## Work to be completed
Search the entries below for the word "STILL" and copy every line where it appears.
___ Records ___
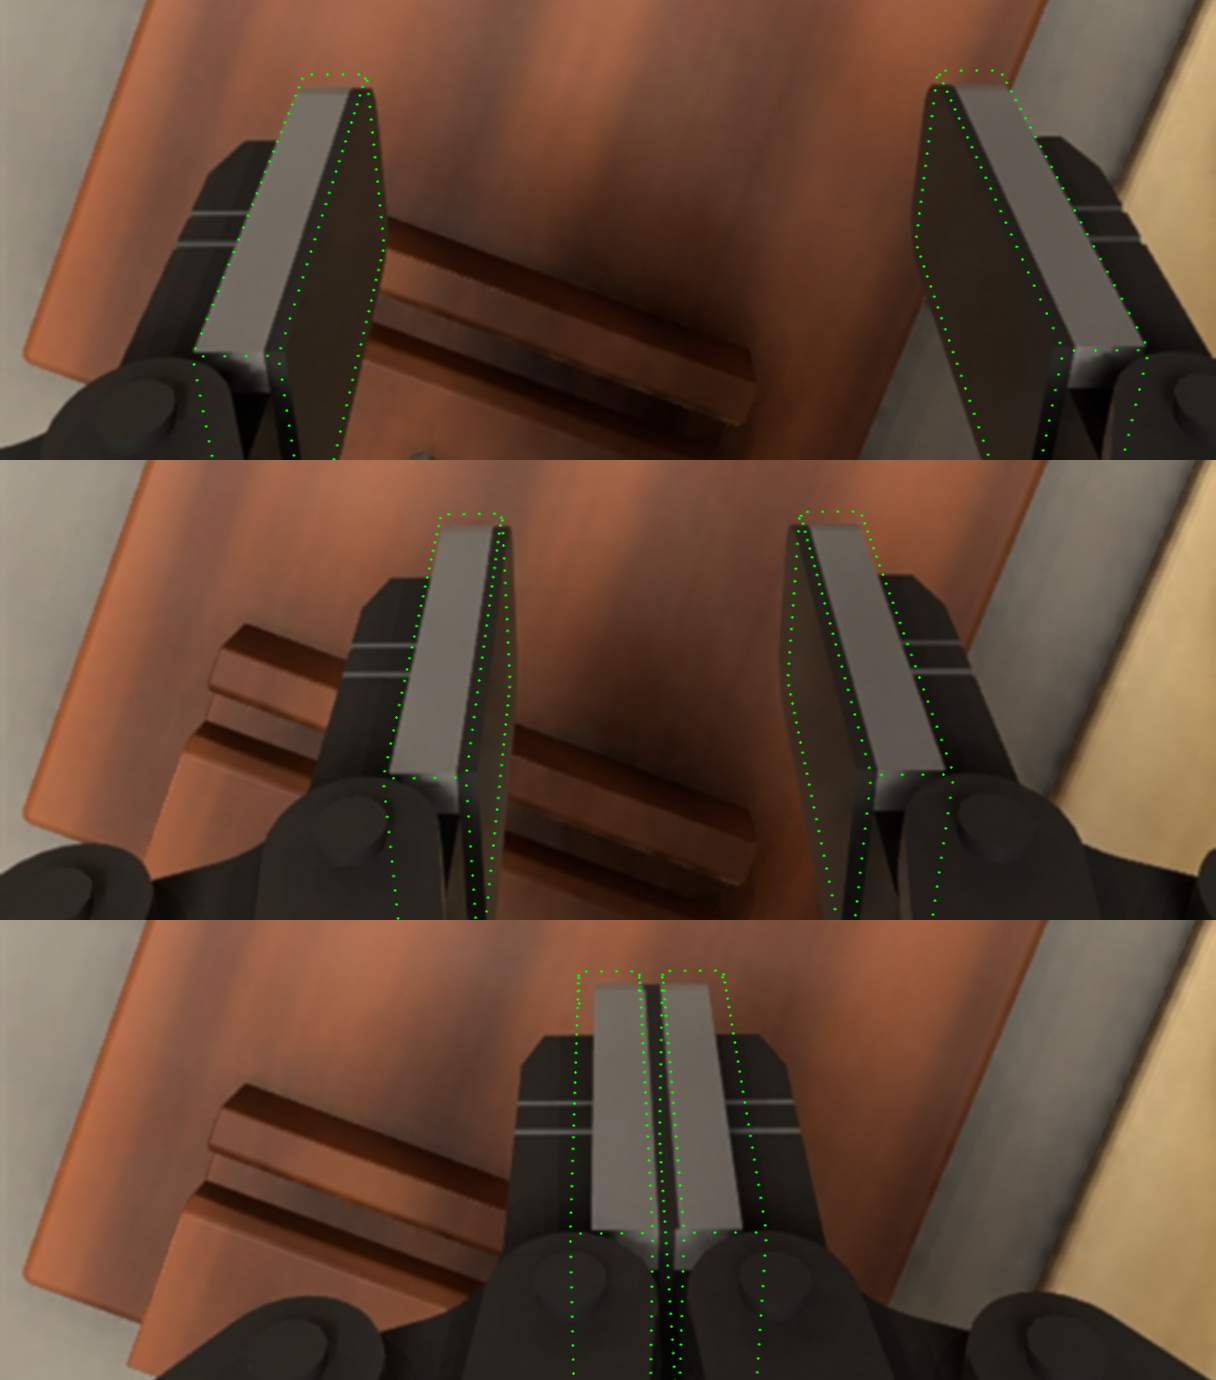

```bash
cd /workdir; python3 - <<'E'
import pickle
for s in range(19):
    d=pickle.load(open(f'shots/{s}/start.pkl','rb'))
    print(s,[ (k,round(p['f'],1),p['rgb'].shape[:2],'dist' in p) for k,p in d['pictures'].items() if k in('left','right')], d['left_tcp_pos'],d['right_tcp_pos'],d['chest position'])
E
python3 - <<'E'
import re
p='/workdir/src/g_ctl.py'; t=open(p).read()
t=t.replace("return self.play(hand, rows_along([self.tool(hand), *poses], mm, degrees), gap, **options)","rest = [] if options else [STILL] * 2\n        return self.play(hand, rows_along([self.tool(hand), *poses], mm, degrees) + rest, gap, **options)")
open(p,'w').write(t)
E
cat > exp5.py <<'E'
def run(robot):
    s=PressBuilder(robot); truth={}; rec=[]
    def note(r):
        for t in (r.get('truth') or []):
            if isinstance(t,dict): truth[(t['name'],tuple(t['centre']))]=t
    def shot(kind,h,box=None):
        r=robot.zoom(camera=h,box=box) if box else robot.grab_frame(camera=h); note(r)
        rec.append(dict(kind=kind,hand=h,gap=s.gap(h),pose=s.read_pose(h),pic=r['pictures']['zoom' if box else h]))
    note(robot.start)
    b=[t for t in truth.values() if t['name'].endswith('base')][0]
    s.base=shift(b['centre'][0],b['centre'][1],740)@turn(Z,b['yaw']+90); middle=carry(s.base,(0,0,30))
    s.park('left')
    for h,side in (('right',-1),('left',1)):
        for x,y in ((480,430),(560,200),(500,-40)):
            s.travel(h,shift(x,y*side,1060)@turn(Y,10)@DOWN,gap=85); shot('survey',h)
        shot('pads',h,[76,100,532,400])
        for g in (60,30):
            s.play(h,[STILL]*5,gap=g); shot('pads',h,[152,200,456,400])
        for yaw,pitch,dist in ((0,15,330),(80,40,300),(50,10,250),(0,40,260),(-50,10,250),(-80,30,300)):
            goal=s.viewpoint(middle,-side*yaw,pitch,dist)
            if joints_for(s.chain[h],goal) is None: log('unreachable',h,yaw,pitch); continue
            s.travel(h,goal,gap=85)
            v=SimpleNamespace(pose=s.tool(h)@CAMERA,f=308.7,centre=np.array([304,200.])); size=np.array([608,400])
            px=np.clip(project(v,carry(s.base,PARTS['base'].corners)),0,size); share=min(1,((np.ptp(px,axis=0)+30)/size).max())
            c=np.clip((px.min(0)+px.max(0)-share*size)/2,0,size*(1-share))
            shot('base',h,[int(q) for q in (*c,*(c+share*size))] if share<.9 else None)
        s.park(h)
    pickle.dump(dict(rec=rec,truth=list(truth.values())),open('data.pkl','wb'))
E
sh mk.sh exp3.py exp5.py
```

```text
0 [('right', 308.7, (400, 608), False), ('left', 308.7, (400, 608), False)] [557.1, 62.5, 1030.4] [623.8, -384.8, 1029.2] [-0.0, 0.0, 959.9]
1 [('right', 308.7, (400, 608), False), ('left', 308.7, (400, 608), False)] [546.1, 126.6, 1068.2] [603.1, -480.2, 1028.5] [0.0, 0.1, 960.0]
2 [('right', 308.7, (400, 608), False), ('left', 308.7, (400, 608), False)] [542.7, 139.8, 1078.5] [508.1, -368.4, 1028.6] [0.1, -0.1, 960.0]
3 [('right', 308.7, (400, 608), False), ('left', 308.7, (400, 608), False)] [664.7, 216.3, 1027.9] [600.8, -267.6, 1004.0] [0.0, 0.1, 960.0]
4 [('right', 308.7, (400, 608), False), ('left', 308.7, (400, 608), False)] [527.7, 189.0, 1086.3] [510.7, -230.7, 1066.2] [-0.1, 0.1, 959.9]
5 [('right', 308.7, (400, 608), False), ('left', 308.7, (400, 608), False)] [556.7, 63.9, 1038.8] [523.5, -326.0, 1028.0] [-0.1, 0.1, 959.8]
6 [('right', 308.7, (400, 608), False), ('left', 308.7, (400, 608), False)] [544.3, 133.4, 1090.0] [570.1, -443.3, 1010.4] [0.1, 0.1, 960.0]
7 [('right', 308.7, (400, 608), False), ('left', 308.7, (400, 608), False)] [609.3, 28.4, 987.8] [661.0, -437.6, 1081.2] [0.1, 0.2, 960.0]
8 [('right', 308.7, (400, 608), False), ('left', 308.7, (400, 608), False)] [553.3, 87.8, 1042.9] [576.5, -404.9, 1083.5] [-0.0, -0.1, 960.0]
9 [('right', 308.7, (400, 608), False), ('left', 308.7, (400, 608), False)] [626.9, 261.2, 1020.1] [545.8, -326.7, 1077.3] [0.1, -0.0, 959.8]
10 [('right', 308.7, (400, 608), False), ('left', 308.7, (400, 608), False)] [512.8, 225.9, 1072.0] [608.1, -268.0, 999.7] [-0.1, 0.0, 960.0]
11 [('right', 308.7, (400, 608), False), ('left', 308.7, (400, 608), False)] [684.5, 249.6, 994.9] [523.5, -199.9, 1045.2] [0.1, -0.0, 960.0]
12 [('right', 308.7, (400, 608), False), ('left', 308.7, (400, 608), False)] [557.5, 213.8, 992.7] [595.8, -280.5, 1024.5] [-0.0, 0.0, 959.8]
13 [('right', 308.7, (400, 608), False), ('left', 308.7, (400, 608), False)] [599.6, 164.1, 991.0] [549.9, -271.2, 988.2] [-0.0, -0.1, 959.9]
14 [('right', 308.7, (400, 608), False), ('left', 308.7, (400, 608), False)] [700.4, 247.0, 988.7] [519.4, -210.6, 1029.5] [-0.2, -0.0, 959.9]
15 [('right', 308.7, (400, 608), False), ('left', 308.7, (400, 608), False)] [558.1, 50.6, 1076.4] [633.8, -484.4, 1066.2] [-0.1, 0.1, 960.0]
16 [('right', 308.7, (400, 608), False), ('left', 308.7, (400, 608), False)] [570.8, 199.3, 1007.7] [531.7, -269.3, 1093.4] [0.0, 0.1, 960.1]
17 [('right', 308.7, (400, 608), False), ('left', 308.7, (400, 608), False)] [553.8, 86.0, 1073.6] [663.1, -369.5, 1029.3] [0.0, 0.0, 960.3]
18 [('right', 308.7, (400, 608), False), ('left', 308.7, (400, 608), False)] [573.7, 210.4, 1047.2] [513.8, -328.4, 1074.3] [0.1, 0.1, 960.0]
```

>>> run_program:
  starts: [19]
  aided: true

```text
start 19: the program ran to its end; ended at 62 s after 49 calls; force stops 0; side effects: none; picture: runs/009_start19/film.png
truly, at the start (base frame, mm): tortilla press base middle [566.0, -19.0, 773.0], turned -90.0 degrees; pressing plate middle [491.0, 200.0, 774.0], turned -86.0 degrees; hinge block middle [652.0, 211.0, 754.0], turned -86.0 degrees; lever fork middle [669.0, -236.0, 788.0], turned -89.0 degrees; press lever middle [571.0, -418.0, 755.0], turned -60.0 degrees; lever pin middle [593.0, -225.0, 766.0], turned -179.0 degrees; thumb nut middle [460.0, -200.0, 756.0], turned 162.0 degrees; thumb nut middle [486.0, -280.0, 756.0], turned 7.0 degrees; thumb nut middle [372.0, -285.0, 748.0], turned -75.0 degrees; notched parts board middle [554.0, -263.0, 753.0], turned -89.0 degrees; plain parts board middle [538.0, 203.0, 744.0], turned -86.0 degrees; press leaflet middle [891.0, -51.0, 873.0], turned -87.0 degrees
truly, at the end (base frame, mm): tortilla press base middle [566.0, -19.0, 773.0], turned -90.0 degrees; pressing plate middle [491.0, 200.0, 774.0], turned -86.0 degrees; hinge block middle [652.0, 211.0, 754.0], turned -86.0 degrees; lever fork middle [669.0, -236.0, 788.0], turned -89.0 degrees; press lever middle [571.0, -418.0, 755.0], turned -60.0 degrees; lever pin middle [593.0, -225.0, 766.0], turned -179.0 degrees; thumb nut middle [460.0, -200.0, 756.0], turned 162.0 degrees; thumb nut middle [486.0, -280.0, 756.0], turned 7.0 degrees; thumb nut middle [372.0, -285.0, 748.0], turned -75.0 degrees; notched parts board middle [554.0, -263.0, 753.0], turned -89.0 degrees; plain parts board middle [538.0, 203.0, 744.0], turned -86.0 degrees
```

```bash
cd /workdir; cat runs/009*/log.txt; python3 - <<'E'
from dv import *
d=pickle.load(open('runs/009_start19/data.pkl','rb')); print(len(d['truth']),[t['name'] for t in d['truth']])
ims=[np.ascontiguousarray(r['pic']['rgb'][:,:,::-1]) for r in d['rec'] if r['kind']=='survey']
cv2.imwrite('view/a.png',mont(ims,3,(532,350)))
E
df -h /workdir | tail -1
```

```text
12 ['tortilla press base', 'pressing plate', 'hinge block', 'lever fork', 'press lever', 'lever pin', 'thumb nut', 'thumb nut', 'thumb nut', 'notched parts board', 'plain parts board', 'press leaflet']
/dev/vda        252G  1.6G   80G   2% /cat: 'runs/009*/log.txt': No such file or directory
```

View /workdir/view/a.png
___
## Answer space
t=t.replace("return self.play(hand, rows_along([self.tool(hand), *poses], mm, degrees), gap, **options)","rest = [] if options else [STILL] * 2\n        return self.play(hand, rows_along([self.tool(hand), *poses], mm, degrees) + rest, gap, **options)")
            s.play(h,[STILL]*5,gap=g); shot('pads',h,[152,200,456,400])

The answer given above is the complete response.